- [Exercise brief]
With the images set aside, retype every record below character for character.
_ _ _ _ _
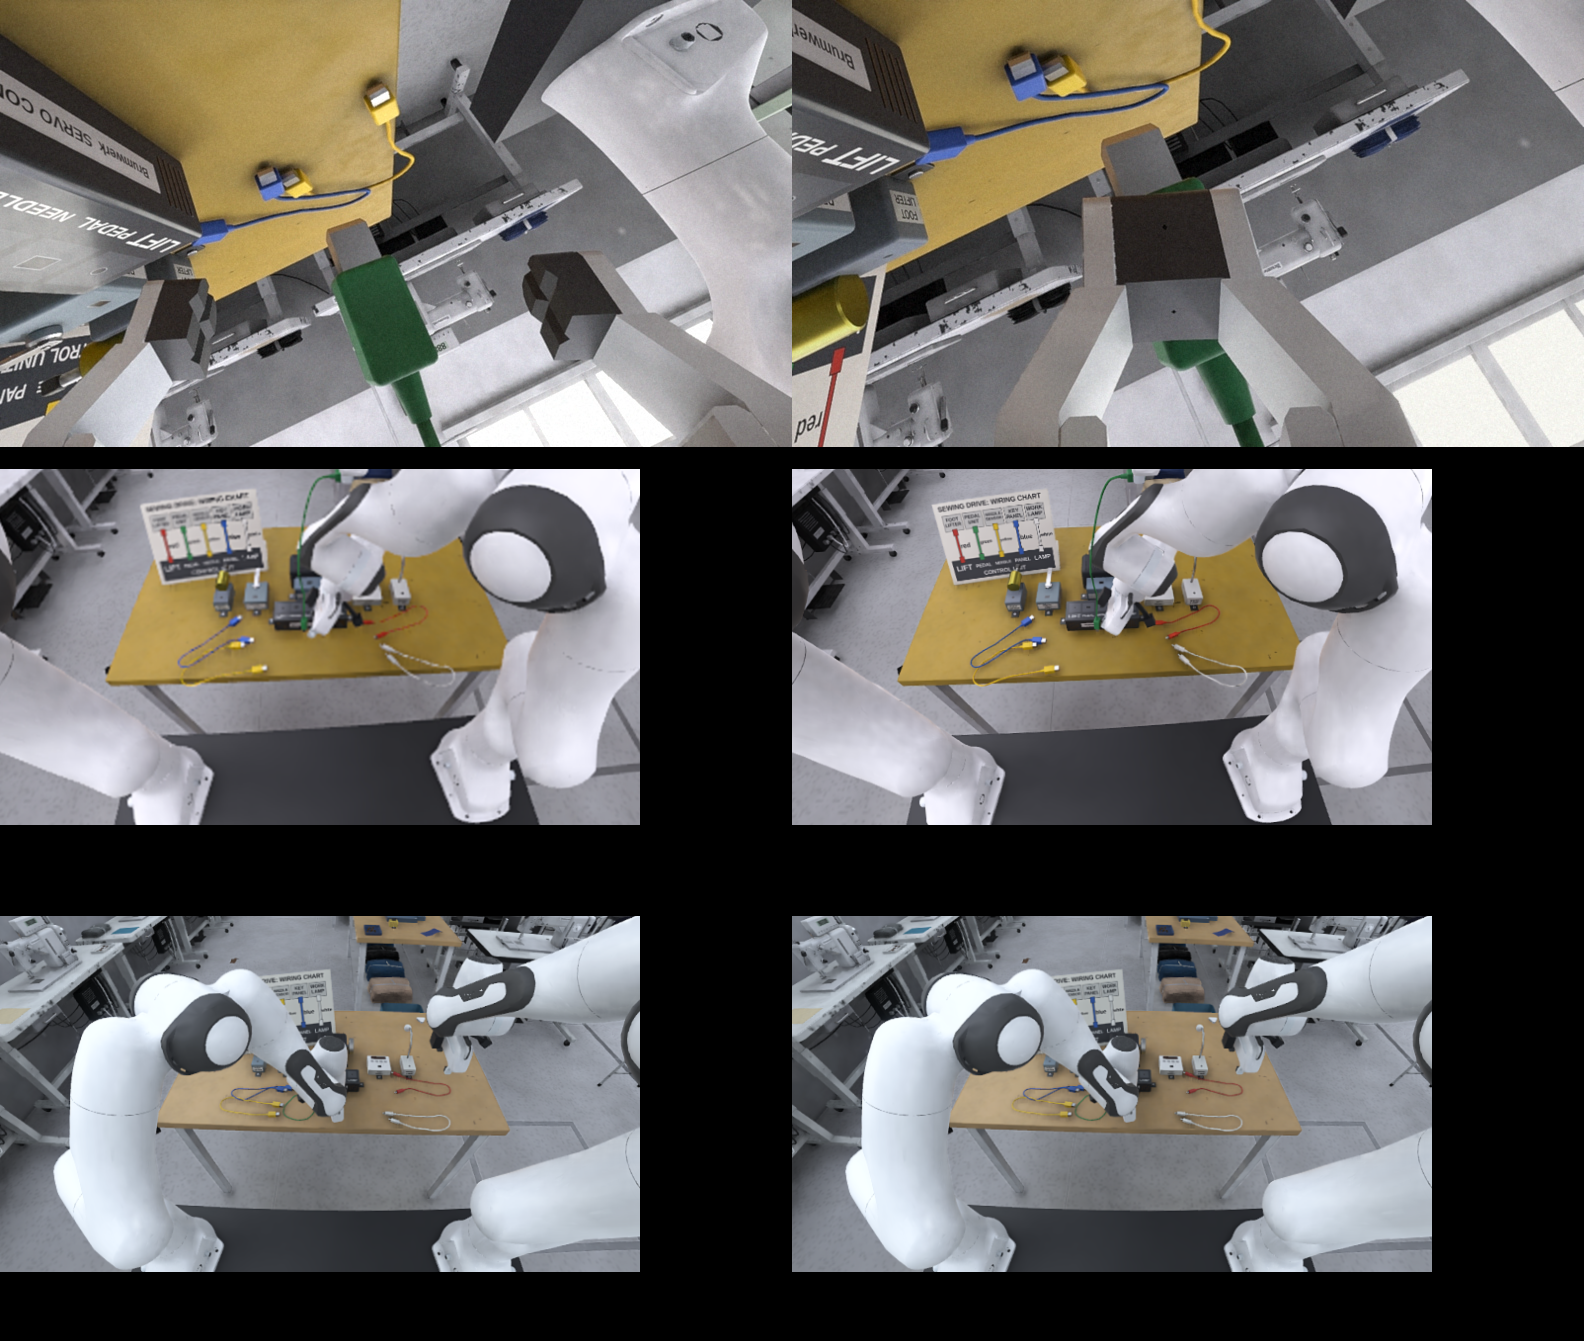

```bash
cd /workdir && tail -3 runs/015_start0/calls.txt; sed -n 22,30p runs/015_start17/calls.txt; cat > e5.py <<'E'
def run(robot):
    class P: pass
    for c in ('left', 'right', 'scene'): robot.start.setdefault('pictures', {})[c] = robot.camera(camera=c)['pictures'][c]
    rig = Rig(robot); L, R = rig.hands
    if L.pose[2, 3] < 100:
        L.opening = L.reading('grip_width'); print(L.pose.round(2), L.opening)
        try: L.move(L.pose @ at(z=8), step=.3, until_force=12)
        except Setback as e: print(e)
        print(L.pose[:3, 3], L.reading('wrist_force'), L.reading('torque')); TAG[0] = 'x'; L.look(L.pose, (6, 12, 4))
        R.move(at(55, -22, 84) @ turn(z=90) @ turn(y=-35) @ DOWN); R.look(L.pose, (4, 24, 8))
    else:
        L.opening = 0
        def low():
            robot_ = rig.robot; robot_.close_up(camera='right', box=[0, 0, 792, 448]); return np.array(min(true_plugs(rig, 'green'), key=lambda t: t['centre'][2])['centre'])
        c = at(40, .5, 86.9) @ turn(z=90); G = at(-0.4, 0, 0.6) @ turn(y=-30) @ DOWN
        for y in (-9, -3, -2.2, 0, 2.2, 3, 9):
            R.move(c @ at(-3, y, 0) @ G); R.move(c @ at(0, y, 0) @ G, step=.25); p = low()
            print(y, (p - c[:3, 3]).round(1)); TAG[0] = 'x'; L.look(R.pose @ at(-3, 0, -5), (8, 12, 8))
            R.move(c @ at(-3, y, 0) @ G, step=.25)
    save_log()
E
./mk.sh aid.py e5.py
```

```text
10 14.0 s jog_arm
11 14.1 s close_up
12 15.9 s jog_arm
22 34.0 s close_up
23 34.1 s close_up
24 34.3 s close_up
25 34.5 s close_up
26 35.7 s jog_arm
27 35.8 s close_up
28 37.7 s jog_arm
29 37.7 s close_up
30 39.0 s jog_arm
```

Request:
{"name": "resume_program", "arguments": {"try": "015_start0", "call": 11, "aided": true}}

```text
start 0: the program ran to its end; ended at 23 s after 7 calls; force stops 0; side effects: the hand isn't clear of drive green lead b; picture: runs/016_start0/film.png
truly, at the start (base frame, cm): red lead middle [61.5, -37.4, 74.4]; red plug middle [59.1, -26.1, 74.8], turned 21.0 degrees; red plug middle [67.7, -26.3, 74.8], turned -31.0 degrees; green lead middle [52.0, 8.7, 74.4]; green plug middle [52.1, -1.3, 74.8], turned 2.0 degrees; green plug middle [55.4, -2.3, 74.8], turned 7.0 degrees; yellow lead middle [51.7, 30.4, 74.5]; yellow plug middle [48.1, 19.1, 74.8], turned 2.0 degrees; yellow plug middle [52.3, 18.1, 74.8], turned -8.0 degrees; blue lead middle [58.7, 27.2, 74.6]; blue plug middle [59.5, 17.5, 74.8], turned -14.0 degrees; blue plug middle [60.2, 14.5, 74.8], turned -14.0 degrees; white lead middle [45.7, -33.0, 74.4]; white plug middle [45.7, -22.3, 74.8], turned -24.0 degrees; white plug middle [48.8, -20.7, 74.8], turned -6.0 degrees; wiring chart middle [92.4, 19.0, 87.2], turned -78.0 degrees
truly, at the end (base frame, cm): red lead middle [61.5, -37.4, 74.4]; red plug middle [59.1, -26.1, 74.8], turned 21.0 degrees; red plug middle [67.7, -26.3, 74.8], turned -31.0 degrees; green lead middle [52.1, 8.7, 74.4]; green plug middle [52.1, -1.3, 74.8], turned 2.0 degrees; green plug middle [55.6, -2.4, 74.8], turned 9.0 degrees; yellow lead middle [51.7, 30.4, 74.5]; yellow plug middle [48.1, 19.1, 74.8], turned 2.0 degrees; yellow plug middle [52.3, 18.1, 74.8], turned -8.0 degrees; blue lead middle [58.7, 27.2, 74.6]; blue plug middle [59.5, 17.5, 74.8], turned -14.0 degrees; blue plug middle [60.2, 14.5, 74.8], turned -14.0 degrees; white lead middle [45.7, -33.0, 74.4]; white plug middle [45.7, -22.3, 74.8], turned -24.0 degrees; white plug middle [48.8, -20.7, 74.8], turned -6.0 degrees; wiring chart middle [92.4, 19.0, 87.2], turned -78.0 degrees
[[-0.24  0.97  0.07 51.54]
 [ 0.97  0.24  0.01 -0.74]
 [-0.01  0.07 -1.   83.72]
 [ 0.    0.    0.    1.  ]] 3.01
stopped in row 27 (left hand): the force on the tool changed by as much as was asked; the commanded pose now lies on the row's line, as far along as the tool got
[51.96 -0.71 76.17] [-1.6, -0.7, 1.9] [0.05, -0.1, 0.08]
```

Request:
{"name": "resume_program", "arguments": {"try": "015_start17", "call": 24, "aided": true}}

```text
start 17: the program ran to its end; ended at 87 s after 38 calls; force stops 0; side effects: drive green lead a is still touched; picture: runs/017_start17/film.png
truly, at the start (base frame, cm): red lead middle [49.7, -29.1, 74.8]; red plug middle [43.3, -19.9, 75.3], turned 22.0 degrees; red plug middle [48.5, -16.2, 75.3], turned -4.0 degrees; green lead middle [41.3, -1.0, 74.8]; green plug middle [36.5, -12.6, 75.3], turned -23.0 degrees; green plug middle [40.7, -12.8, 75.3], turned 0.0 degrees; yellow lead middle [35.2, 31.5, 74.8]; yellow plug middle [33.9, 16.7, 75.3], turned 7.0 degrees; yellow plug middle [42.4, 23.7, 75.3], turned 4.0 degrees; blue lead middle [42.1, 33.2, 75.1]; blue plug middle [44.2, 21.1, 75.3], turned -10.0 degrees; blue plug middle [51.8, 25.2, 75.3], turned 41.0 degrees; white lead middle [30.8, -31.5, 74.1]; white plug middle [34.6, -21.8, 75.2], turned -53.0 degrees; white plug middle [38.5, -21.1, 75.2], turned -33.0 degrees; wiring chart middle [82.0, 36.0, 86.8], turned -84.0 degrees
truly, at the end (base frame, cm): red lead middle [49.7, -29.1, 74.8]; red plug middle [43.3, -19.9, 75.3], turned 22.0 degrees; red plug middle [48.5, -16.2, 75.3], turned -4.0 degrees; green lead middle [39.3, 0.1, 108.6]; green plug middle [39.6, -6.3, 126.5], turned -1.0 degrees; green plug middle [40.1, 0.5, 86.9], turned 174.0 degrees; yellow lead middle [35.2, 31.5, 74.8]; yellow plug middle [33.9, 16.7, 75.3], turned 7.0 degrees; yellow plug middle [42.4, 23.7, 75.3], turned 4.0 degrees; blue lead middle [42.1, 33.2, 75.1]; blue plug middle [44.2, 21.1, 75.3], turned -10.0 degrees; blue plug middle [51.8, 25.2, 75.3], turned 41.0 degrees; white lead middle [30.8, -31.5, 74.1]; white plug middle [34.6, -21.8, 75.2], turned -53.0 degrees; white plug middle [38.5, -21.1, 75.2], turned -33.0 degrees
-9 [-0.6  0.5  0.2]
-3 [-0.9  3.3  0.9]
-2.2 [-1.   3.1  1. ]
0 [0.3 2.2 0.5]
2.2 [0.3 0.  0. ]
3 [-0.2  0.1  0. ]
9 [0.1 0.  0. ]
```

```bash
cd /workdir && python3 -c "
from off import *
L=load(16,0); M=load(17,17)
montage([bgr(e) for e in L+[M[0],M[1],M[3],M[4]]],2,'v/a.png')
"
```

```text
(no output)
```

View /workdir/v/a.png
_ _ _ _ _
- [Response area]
```bash
cd /workdir && tail -3 runs/015_start0/calls.txt; sed -n 22,30p runs/015_start17/calls.txt; cat > e5.py <<'E'
def run(robot):
    class P: pass
    for c in ('left', 'right', 'scene'): robot.start.setdefault('pictures', {})[c] = robot.camera(camera=c)['pictures'][c]
    rig = Rig(robot); L, R = rig.hands
    if L.pose[2, 3] < 100:
        L.opening = L.reading('grip_width'); print(L.pose.round(2), L.opening)
        try: L.move(L.pose @ at(z=8), step=.3, until_force=12)
        except Setback as e: print(e)
        print(L.pose[:3, 3], L.reading('wrist_force'), L.reading('torque')); TAG[0] = 'x'; L.look(L.pose, (6, 12, 4))
        R.move(at(55, -22, 84) @ turn(z=90) @ turn(y=-35) @ DOWN); R.look(L.pose, (4, 24, 8))
    else:
        L.opening = 0
        def low():
            robot_ = rig.robot; robot_.close_up(camera='right', box=[0, 0, 792, 448]); return np.array(min(true_plugs(rig, 'green'), key=lambda t: t['centre'][2])['centre'])
        c = at(40, .5, 86.9) @ turn(z=90); G = at(-0.4, 0, 0.6) @ turn(y=-30) @ DOWN
        for y in (-9, -3, -2.2, 0, 2.2, 3, 9):
            R.move(c @ at(-3, y, 0) @ G); R.move(c @ at(0, y, 0) @ G, step=.25); p = low()
            print(y, (p - c[:3, 3]).round(1)); TAG[0] = 'x'; L.look(R.pose @ at(-3, 0, -5), (8, 12, 8))
            R.move(c @ at(-3, y, 0) @ G, step=.25)
    save_log()
E
./mk.sh aid.py e5.py
```

```text
10 14.0 s jog_arm
11 14.1 s close_up
12 15.9 s jog_arm
22 34.0 s close_up
23 34.1 s close_up
24 34.3 s close_up
25 34.5 s close_up
26 35.7 s jog_arm
27 35.8 s close_up
28 37.7 s jog_arm
29 37.7 s close_up
30 39.0 s jog_arm
```

Request:
{"name": "resume_program", "arguments": {"try": "015_start0", "call": 11, "aided": true}}

```text
start 0: the program ran to its end; ended at 23 s after 7 calls; force stops 0; side effects: the hand isn't clear of drive green lead b; picture: runs/016_start0/film.png
truly, at the start (base frame, cm): red lead middle [61.5, -37.4, 74.4]; red plug middle [59.1, -26.1, 74.8], turned 21.0 degrees; red plug middle [67.7, -26.3, 74.8], turned -31.0 degrees; green lead middle [52.0, 8.7, 74.4]; green plug middle [52.1, -1.3, 74.8], turned 2.0 degrees; green plug middle [55.4, -2.3, 74.8], turned 7.0 degrees; yellow lead middle [51.7, 30.4, 74.5]; yellow plug middle [48.1, 19.1, 74.8], turned 2.0 degrees; yellow plug middle [52.3, 18.1, 74.8], turned -8.0 degrees; blue lead middle [58.7, 27.2, 74.6]; blue plug middle [59.5, 17.5, 74.8], turned -14.0 degrees; blue plug middle [60.2, 14.5, 74.8], turned -14.0 degrees; white lead middle [45.7, -33.0, 74.4]; white plug middle [45.7, -22.3, 74.8], turned -24.0 degrees; white plug middle [48.8, -20.7, 74.8], turned -6.0 degrees; wiring chart middle [92.4, 19.0, 87.2], turned -78.0 degrees
truly, at the end (base frame, cm): red lead middle [61.5, -37.4, 74.4]; red plug middle [59.1, -26.1, 74.8], turned 21.0 degrees; red plug middle [67.7, -26.3, 74.8], turned -31.0 degrees; green lead middle [52.1, 8.7, 74.4]; green plug middle [52.1, -1.3, 74.8], turned 2.0 degrees; green plug middle [55.6, -2.4, 74.8], turned 9.0 degrees; yellow lead middle [51.7, 30.4, 74.5]; yellow plug middle [48.1, 19.1, 74.8], turned 2.0 degrees; yellow plug middle [52.3, 18.1, 74.8], turned -8.0 degrees; blue lead middle [58.7, 27.2, 74.6]; blue plug middle [59.5, 17.5, 74.8], turned -14.0 degrees; blue plug middle [60.2, 14.5, 74.8], turned -14.0 degrees; white lead middle [45.7, -33.0, 74.4]; white plug middle [45.7, -22.3, 74.8], turned -24.0 degrees; white plug middle [48.8, -20.7, 74.8], turned -6.0 degrees; wiring chart middle [92.4, 19.0, 87.2], turned -78.0 degrees
[[-0.24  0.97  0.07 51.54]
 [ 0.97  0.24  0.01 -0.74]
 [-0.01  0.07 -1.   83.72]
 [ 0.    0.    0.    1.  ]] 3.01
stopped in row 27 (left hand): the force on the tool changed by as much as was asked; the commanded pose now lies on the row's line, as far along as the tool got
[51.96 -0.71 76.17] [-1.6, -0.7, 1.9] [0.05, -0.1, 0.08]
```

Request:
{"name": "resume_program", "arguments": {"try": "015_start17", "call": 24, "aided": true}}

```text
start 17: the program ran to its end; ended at 87 s after 38 calls; force stops 0; side effects: drive green lead a is still touched; picture: runs/017_start17/film.png
truly, at the start (base frame, cm): red lead middle [49.7, -29.1, 74.8]; red plug middle [43.3, -19.9, 75.3], turned 22.0 degrees; red plug middle [48.5, -16.2, 75.3], turned -4.0 degrees; green lead middle [41.3, -1.0, 74.8]; green plug middle [36.5, -12.6, 75.3], turned -23.0 degrees; green plug middle [40.7, -12.8, 75.3], turned 0.0 degrees; yellow lead middle [35.2, 31.5, 74.8]; yellow plug middle [33.9, 16.7, 75.3], turned 7.0 degrees; yellow plug middle [42.4, 23.7, 75.3], turned 4.0 degrees; blue lead middle [42.1, 33.2, 75.1]; blue plug middle [44.2, 21.1, 75.3], turned -10.0 degrees; blue plug middle [51.8, 25.2, 75.3], turned 41.0 degrees; white lead middle [30.8, -31.5, 74.1]; white plug middle [34.6, -21.8, 75.2], turned -53.0 degrees; white plug middle [38.5, -21.1, 75.2], turned -33.0 degrees; wiring chart middle [82.0, 36.0, 86.8], turned -84.0 degrees
truly, at the end (base frame, cm): red lead middle [49.7, -29.1, 74.8]; red plug middle [43.3, -19.9, 75.3], turned 22.0 degrees; red plug middle [48.5, -16.2, 75.3], turned -4.0 degrees; green lead middle [39.3, 0.1, 108.6]; green plug middle [39.6, -6.3, 126.5], turned -1.0 degrees; green plug middle [40.1, 0.5, 86.9], turned 174.0 degrees; yellow lead middle [35.2, 31.5, 74.8]; yellow plug middle [33.9, 16.7, 75.3], turned 7.0 degrees; yellow plug middle [42.4, 23.7, 75.3], turned 4.0 degrees; blue lead middle [42.1, 33.2, 75.1]; blue plug middle [44.2, 21.1, 75.3], turned -10.0 degrees; blue plug middle [51.8, 25.2, 75.3], turned 41.0 degrees; white lead middle [30.8, -31.5, 74.1]; white plug middle [34.6, -21.8, 75.2], turned -53.0 degrees; white plug middle [38.5, -21.1, 75.2], turned -33.0 degrees
-9 [-0.6  0.5  0.2]
-3 [-0.9  3.3  0.9]
-2.2 [-1.   3.1  1. ]
0 [0.3 2.2 0.5]
2.2 [0.3 0.  0. ]
3 [-0.2  0.1  0. ]
9 [0.1 0.  0. ]
```

```bash
cd /workdir && python3 -c "
from off import *
L=load(16,0); M=load(17,17)
montage([bgr(e) for e in L+[M[0],M[1],M[3],M[4]]],2,'v/a.png')
"
```

```text
(no output)
```

View /workdir/v/a.png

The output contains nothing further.